The Week in Ideas
Five signals that pressure is rising while the foundations of culture are quietly weakening
The “Weekly Top Five” has been one of the most read features here, and I’m really grateful for how many of you have followed along with it each week. I’ve been thinking about how to make it even more useful, so this is a bit of a refresh. Instead of longer summaries, I’ll focus more on connecting the ideas and highlighting why they matter. My hope is that it’s not only easier to read, but also more helpful in making sense of what’s worth your attention.
1. We Are Losing the Ability to Think
Joel Halldorf argues that the erosion of deep reading is not just a technological shift but a civilizational one.
What matters is not simply that people read less. It is that they increasingly cannot tolerate slowness, silence, or sustained attention. The rejection of books as “too slow” is not efficiency. It is avoidance. Here’s an idea: “Slow down yourself!”
A culture that cannot read deeply cannot think clearly. And a people who cannot think clearly are easily manipulated.
2. The Humanities Destroyed Themselves
Geoff Shullenberger shows how academic antihumanism has reached its logical conclusion.
For decades, scholars worked to dismantle the idea of the human subject. Now, artificial intelligence has done it for them, more efficiently than they ever could.
The deeper issue is psychological. Institutions that abandoned belief in the human person are now scrambling to justify their own existence. What remains is not confidence, but anxiety disguised as theory.
3. Gender Equality Did Not Produce Peace
A massive international dataset tracking 1.2 million adolescents across 43 countries reveals a paradox. The mental health gap between boys and girls has widened most in societies with the highest levels of gender equality. Folks, what are we doing?

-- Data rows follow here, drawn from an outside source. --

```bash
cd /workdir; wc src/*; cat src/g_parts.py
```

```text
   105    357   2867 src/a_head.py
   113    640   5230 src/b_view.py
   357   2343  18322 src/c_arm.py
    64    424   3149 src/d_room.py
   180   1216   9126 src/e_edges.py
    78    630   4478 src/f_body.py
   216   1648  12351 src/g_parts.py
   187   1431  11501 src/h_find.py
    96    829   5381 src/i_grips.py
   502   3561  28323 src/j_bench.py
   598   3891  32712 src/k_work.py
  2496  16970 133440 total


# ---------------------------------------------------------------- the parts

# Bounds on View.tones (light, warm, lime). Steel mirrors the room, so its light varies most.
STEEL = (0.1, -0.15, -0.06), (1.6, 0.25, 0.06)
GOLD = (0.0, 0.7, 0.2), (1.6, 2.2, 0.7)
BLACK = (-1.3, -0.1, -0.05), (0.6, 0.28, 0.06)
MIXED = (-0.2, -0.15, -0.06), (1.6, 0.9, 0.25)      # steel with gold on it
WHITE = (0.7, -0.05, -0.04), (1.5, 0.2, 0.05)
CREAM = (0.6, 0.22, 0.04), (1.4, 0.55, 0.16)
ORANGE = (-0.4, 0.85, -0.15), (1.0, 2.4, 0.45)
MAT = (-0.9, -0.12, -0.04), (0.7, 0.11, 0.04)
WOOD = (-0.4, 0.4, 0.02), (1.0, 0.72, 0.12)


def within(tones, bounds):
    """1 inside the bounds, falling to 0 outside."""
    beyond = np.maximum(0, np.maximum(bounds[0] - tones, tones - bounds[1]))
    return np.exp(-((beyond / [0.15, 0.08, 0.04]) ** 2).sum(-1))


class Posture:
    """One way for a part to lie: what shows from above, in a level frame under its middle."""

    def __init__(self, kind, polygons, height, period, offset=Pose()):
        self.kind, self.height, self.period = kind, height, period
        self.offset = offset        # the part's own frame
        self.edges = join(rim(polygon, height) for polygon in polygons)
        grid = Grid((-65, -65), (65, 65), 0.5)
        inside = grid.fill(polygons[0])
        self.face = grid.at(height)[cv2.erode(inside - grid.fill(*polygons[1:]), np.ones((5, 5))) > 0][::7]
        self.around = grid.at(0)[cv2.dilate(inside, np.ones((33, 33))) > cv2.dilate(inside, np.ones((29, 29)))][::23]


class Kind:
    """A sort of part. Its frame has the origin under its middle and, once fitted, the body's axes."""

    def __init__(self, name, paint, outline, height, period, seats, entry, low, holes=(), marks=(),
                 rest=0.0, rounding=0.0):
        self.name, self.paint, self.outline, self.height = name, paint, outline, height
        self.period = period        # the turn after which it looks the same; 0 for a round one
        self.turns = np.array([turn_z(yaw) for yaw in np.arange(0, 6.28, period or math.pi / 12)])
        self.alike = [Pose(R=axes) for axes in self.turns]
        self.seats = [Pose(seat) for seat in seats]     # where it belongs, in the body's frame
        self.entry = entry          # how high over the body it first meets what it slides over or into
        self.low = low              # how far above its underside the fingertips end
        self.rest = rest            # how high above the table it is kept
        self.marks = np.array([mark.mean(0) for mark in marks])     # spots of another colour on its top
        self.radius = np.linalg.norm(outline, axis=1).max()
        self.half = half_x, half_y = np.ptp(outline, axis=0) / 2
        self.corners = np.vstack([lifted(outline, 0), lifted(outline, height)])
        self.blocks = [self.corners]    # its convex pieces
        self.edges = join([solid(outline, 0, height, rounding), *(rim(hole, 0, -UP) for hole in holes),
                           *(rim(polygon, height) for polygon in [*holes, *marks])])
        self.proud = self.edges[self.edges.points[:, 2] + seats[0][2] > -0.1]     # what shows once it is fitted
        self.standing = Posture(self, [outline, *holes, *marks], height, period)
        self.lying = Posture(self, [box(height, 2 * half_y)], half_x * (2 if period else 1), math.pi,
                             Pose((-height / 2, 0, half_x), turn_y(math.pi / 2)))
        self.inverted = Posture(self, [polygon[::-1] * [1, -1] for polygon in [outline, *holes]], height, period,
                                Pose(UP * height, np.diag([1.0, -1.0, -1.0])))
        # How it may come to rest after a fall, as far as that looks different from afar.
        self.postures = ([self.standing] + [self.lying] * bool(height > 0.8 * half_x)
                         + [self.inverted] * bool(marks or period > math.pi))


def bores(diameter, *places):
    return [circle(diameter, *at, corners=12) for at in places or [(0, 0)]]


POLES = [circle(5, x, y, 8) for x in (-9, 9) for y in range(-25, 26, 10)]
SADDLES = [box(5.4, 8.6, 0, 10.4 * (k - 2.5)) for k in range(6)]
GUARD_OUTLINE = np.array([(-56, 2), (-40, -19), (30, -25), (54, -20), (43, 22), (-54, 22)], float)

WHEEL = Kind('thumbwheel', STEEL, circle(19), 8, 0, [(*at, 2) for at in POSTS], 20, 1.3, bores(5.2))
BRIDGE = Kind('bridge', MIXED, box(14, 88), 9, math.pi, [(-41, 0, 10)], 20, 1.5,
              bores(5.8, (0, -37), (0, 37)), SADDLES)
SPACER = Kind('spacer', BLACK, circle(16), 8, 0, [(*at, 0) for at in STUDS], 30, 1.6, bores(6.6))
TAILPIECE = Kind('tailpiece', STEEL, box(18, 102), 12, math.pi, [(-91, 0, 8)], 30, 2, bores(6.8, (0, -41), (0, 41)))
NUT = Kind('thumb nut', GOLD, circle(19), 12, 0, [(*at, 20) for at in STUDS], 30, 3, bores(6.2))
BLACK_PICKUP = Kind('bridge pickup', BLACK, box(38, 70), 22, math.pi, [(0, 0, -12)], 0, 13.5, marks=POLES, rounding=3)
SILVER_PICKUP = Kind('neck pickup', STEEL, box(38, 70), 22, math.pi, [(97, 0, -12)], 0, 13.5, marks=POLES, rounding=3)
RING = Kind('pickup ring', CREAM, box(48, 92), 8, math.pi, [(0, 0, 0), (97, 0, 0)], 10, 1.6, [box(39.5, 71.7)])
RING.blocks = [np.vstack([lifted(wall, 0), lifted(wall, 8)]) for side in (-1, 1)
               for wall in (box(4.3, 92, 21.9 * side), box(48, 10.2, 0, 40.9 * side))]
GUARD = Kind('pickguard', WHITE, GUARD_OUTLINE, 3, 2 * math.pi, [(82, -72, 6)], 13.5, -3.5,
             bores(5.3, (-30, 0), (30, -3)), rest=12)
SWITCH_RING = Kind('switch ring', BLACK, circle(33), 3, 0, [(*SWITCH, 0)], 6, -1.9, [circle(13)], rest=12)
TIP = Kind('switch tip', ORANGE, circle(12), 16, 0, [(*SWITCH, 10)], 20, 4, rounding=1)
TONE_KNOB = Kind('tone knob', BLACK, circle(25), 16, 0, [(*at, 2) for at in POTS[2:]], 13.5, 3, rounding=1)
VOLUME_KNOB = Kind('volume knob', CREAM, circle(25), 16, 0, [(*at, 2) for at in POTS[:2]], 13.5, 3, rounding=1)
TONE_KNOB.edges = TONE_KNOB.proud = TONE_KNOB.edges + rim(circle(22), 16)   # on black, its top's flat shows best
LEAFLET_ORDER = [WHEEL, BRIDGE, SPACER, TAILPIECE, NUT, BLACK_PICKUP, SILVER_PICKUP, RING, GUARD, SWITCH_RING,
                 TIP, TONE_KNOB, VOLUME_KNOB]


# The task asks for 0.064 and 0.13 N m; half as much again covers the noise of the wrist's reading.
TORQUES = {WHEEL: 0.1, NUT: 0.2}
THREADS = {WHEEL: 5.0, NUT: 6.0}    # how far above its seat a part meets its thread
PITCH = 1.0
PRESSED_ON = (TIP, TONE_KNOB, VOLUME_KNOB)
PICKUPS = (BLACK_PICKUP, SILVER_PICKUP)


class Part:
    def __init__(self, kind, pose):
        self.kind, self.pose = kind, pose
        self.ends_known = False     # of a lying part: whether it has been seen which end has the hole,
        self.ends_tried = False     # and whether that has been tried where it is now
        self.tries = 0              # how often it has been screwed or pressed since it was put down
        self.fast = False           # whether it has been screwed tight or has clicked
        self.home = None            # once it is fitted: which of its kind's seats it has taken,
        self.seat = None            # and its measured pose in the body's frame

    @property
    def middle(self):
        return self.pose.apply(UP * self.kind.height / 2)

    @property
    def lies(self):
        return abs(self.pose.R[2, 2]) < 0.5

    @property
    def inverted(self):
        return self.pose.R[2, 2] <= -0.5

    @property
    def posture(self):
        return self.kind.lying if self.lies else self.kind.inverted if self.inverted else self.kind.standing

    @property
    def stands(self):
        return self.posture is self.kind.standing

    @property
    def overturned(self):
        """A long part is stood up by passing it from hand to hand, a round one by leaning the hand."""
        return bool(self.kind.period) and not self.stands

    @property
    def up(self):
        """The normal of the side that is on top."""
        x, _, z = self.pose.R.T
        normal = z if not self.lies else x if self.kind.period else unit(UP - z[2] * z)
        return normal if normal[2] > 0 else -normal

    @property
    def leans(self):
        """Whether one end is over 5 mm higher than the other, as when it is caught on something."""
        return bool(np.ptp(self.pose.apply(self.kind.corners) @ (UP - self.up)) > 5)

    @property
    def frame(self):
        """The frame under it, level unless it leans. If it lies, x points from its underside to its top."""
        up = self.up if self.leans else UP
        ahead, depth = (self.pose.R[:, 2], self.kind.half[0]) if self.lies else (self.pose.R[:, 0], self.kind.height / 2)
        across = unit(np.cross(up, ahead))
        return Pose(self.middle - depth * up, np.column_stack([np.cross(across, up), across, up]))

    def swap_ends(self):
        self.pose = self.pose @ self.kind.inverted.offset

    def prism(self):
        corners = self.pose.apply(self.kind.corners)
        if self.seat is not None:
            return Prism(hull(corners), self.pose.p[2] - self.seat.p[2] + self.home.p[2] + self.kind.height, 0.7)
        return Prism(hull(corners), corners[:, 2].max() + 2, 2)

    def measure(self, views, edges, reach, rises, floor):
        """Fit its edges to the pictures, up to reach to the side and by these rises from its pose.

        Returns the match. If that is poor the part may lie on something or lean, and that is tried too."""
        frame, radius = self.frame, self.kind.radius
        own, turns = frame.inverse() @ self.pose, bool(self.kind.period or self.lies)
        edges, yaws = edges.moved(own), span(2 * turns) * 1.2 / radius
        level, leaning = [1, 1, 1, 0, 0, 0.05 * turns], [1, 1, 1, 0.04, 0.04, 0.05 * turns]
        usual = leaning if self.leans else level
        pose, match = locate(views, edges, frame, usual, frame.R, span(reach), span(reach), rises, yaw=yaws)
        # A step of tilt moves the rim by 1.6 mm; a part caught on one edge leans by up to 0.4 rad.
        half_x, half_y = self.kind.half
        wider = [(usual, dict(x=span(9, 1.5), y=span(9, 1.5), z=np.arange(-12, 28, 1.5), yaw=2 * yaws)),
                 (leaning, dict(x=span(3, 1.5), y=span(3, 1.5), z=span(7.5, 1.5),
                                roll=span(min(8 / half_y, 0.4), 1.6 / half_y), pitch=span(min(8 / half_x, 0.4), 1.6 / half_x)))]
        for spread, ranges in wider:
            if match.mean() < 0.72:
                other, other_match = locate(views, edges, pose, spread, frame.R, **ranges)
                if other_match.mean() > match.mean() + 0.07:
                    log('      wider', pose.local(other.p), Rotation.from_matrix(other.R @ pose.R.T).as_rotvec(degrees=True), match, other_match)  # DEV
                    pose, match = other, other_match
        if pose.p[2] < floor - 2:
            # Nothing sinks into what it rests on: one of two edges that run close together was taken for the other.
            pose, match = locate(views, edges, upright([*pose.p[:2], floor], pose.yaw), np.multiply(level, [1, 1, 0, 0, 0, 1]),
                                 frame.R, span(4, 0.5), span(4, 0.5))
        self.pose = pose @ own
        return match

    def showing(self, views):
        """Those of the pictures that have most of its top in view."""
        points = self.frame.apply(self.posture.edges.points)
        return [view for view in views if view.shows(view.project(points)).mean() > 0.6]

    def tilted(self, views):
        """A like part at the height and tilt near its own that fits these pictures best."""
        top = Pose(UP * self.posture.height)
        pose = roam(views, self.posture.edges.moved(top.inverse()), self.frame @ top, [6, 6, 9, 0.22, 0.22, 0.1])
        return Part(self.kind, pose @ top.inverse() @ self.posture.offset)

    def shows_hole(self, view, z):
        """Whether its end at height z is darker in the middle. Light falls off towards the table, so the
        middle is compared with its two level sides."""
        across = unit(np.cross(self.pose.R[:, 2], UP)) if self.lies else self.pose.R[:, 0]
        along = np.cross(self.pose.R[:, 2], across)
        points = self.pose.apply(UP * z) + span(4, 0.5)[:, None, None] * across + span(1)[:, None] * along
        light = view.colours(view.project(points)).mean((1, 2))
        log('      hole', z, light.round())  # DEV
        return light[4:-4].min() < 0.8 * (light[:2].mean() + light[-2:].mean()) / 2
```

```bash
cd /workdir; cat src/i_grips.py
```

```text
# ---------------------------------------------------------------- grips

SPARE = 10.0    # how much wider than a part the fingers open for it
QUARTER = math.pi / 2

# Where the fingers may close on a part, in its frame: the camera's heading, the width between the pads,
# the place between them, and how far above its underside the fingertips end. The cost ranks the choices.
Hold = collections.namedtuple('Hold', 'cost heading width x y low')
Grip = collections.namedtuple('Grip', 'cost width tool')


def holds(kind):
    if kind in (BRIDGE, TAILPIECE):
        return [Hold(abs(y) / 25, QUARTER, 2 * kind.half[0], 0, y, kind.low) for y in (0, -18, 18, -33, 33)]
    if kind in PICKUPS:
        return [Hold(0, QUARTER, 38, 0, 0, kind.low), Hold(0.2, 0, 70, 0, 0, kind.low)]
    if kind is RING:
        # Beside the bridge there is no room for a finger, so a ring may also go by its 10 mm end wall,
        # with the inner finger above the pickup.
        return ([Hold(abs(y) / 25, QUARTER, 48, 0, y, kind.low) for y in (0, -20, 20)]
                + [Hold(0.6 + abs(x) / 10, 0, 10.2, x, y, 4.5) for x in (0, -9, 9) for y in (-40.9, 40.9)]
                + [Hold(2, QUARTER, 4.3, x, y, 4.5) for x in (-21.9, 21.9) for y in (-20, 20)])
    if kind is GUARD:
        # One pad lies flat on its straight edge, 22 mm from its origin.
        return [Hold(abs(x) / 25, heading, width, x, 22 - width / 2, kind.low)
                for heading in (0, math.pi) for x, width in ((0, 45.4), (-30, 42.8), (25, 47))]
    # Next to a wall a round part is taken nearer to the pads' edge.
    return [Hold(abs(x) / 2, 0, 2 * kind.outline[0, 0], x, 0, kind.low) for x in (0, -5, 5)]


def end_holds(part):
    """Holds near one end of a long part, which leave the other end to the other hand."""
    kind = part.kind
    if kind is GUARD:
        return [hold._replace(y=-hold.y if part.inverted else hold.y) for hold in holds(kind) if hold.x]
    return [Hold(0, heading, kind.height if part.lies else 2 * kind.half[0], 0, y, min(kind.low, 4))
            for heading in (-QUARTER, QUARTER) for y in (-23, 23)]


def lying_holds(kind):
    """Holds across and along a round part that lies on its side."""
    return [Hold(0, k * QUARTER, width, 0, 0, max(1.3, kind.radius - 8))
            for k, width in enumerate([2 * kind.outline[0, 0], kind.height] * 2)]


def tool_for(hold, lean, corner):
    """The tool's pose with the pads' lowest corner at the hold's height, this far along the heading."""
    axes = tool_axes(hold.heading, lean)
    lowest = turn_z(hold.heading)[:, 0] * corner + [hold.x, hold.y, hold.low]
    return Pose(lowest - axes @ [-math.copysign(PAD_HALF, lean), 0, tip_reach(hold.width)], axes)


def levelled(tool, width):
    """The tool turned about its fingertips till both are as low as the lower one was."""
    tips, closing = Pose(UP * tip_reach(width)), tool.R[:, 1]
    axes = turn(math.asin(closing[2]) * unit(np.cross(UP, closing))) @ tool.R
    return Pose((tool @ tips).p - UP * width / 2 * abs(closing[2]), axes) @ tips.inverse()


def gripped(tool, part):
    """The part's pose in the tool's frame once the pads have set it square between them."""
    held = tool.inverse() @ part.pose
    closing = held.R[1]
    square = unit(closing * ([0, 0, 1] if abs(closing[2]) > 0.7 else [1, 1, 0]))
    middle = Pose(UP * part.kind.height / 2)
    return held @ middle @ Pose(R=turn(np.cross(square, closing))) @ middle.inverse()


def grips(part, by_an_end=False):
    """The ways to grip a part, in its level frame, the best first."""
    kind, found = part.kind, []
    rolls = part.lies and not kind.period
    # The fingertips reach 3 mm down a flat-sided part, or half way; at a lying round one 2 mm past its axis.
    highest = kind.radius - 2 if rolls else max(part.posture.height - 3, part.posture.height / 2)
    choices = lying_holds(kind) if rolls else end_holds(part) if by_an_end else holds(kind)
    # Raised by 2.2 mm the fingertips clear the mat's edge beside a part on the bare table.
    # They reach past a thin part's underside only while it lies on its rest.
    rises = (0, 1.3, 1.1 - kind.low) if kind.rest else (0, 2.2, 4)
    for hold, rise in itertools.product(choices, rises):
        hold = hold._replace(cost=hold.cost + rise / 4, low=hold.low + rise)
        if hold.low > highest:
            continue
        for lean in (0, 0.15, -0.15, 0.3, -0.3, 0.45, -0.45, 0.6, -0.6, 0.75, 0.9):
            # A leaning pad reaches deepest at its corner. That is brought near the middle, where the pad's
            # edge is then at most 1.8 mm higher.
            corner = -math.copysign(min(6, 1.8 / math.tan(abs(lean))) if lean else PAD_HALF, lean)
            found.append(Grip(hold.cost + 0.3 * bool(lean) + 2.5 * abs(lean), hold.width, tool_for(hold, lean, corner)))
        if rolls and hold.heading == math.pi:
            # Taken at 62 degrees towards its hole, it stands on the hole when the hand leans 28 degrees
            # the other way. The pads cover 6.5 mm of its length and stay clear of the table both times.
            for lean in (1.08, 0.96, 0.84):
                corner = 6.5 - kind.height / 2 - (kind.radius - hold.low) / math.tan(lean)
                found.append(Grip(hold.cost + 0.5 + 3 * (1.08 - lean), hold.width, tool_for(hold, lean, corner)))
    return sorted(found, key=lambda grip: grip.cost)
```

The reason appears straightforward. Opportunity expanded. Expectations multiplied. Relief never came. Girls are now expected to succeed everywhere at once, academically, socially, physically, and emotionally. Equality removed barriers, but it did not remove pressure. It intensified it. Telling girls that they need to be just as career-focused as boys is destroying them.
4. Meaning Still Matters More Than Comfort
But there is a crucial distinction. This effect depends on whether individuals believe God is active and present. In other words, meaning is not enough on its own. Meaning must be grounded in something real, something relational, something that sustains a person when the burden becomes heavy. Christians have this totally nailed, in theory! However, many Christians don’t think raising children is a sacred activity, which is why they don’t baptize their infants. Children, in those churches, one could argue, have to earn the right to be considered scared. Here’s a great explanation of why Methodists baptize infants. Infant baptism is the birth place of seeing children as sacred.
Modern culture offers responsibility without transcendence. That combination exhausts people.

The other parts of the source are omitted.